Don Bosco nos ha dejado dos lemas: uno para nuestra mística (Da mihi animas, caetera tolle) y otro para nuestra ascesis (Trabajo y templanza). Una ascesis sin fórmulas extravagantes. Trabajo y templanza son realidades positivas. Si el trabajo expresa la dinamicidad de la vocación y estimula la creatividad hacia el fin de la misión; la templanza regula la misma acción y sostiene las facultades psíquicas superiores (razón, sentimiento, voluntad) en su justa medida, en el dominio de los sentidos, afectos y pasiones en los que se enraízan.
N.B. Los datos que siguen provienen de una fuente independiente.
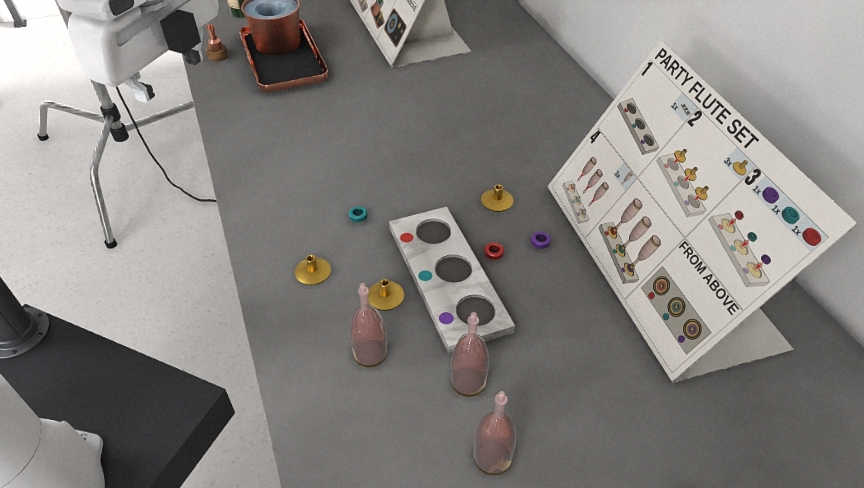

En el sueño de los diez diamantes se esboza «el modelo del verdadero salesiano», es decir, la «Carta de identidad del rostro salesiano», expresada en el manto del personaje. «Representa la imagen ideal de nuestra espiritualidad. Todo salesiano, presente o futuro, debe mirarse en él, como en un espejo». Don Bosco durante toda su vida fue la encarnación de este simbólico personaje. Con palabras de D. Felipe Rinaldi: «Todos los diamantes tienen una luz propia: pero todas esas luces no son más que una luz: ¡Don Bosco!» (ACS 55, 923). El personaje de este sueño representa nuestro modelo de comportamiento, nuestro propio ideal, es decir, el icono lo que tú y yo podemos ser con la gracia de Dios.

En su parte frontal del manto se expresa el testimonio que damos de Dios con la fe, la esperanza y la caridad pastoral. Es la mística salesiana, centrada en el “Da mihi animas…”. Los cinco diamantes de la espalda constituyen la ascética salesiana.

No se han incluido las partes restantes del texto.